Easter Saturday, 1999.

‘Aaaaaaah’. With a long sigh of relief, I let myself slide into the soft cushions of a beach chair, next to Tine. In the shade of a huge umbrella, on fine sand, looking at the girls playing in the blue water next to the mangrove trees. The temperature is just right. Not too warm, not too cold. With cocktails in our hands.

‘Aaaaaah’. Zanzibar, at last. For weeks we had been looking forward for a long weekend off from work, in a different environment. With one sigh, gone were all the troubles and stress. Yesterday is just a distant memory. The flat tire we had with the office car on the way from Kampala to Entebbe airport, and the fact that the driver had forgotten to repair the spare, so we had to stop another car to hitch a lift to the airport to catch the plane on time. Gone were the memories of the crowded flight, the fact they managed to steal my spare mobile phone and electric shaver out of our luggage during the transit in Nairobi.

Our first long weekend together since a long while. Since probably the time we started up our new emergency intervention team at work, early that year.

I doze off. Wind blowing ever so slightly on my face. The sound of the waves on the beach. ‘Life should always be like that’, I think.

Very far away, in between the sound of the small, steady waves breaking onto the sand in a steady cyclic movement, I hear a faint sound, a high pitch tingling, a lovely sound.
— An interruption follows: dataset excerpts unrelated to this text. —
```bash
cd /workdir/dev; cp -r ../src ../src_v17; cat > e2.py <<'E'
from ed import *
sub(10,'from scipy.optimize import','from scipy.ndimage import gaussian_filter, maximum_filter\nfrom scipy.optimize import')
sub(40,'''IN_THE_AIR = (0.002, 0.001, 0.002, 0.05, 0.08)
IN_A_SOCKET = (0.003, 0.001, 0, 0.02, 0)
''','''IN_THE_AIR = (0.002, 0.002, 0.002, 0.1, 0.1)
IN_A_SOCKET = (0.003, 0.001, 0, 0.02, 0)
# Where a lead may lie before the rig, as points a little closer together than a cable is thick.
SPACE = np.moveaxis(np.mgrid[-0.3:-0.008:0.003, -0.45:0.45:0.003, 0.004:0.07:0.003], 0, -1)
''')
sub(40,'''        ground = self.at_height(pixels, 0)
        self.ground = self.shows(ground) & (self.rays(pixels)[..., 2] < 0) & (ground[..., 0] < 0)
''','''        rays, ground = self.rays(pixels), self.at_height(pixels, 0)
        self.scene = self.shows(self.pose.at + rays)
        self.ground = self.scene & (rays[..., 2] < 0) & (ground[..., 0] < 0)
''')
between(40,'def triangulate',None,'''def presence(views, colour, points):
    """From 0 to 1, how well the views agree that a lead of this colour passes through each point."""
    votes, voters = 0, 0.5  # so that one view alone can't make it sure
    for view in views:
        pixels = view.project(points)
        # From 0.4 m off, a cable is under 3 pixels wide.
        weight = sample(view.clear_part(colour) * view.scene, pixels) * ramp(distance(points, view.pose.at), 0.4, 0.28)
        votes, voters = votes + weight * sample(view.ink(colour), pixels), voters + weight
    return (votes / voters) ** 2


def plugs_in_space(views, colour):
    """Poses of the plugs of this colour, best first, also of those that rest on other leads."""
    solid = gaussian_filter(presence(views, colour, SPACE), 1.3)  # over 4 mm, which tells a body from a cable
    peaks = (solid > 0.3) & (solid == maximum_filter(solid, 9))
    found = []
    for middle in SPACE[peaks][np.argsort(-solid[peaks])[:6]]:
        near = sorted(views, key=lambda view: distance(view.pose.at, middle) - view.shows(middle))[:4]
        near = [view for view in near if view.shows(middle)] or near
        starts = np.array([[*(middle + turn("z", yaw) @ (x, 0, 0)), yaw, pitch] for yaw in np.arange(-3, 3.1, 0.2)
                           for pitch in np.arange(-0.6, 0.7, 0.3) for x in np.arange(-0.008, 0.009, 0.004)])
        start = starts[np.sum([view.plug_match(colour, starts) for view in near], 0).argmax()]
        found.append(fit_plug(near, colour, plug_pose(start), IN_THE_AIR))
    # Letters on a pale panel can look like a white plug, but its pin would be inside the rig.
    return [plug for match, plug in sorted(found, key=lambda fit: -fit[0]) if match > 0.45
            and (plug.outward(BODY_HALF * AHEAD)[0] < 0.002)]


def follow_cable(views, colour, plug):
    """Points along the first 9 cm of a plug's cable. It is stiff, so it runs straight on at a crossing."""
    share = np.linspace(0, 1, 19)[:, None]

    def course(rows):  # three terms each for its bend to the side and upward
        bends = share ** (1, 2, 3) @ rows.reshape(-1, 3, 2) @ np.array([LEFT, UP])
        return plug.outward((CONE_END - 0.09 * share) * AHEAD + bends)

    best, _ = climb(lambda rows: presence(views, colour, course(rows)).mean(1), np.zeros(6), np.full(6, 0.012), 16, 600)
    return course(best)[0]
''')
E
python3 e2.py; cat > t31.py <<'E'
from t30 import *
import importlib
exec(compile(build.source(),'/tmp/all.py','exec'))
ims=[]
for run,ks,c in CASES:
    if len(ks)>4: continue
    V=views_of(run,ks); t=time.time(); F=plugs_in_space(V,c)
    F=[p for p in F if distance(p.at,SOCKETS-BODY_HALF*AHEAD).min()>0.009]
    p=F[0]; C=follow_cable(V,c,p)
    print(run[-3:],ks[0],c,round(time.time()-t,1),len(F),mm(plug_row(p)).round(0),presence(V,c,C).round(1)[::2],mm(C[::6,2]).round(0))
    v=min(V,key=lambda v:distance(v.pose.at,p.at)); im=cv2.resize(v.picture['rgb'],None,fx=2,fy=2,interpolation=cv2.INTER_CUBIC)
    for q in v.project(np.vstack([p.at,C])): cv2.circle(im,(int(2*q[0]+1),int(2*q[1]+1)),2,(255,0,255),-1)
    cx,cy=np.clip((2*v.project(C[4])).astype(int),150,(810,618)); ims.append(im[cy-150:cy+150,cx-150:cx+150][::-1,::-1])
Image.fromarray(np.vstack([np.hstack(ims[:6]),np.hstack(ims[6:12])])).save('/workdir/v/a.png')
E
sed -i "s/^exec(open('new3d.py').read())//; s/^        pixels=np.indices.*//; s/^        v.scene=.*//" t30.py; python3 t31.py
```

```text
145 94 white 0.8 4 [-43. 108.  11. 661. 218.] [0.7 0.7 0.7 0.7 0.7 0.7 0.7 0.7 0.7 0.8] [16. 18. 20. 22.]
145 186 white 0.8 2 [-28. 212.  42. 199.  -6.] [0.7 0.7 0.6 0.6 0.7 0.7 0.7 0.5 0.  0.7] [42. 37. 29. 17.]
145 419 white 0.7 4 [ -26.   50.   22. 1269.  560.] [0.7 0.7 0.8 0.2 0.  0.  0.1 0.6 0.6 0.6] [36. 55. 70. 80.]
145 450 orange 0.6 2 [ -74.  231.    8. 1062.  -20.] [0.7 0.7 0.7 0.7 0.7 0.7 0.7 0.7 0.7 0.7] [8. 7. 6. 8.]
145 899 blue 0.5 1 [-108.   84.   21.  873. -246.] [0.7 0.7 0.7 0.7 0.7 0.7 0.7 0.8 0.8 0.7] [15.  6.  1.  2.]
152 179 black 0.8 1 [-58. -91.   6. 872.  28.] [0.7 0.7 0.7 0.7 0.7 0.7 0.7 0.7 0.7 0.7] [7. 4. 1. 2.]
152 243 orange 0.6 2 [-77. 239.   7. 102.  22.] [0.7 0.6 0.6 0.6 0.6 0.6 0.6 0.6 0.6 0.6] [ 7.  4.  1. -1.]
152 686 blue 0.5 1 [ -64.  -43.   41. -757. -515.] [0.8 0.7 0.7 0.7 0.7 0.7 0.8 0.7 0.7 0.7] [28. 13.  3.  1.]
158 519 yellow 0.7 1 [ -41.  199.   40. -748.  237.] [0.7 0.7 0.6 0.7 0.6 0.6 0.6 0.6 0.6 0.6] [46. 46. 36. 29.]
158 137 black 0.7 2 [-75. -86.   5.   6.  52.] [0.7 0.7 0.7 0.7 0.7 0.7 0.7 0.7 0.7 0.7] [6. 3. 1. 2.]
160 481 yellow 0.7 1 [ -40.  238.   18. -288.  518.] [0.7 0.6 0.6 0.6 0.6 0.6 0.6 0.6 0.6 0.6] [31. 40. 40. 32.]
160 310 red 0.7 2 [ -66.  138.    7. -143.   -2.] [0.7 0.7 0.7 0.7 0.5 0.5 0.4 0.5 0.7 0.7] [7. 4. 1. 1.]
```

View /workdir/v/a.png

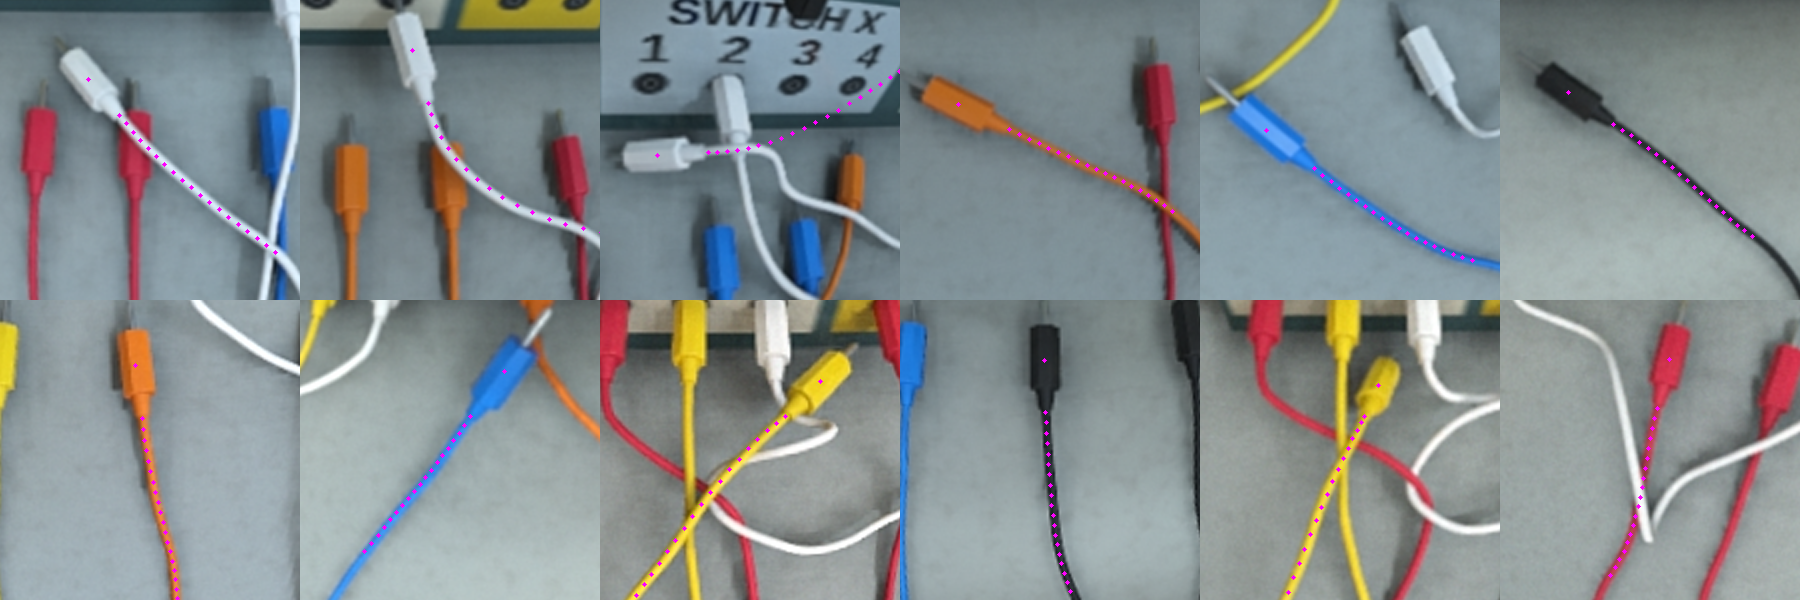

Tine squeezes my arm and pulls me out of my dream. ‘Phone! Your phone is ringing!’. Still half asleep, I dig into our bag with beach towels and pampers for Hannah. The office is calling. ‘A massive exodus from Kosovo refugees into Macedonia and Albania… Started yesterday.. Need to fly in… Equipment needed… Sorry to disturb your Easter weekend!’. Half awake, I hear everything but only grasp a bit.

I look over the blue-green Indian Ocean. The fishermen in the distance throwing out their nets in long circular movements, slowly pulling them in, and throwing them out again. My two angels within the frame of the same picture, more on the foreground, making a tower in the sand with their plastic shuffles, giggling, fantasizing it is the strongest castle ever built that will resist time and storms for ever. Tine is asleep again, in the chair next to me.

For a moment, this is my reality. My world. My happiness. I know though, from the moment I make my next phone call, another reality will kick in. Sitting in paradise, I will be thinking of the next days and weeks, where my reality will be interlinked with that of tens of thousands who lost everything they had on a moment’s notice, and are fleeing for their lives. On a moment’s notice… A moment like this. Where one is in paradise and the other one loses everything.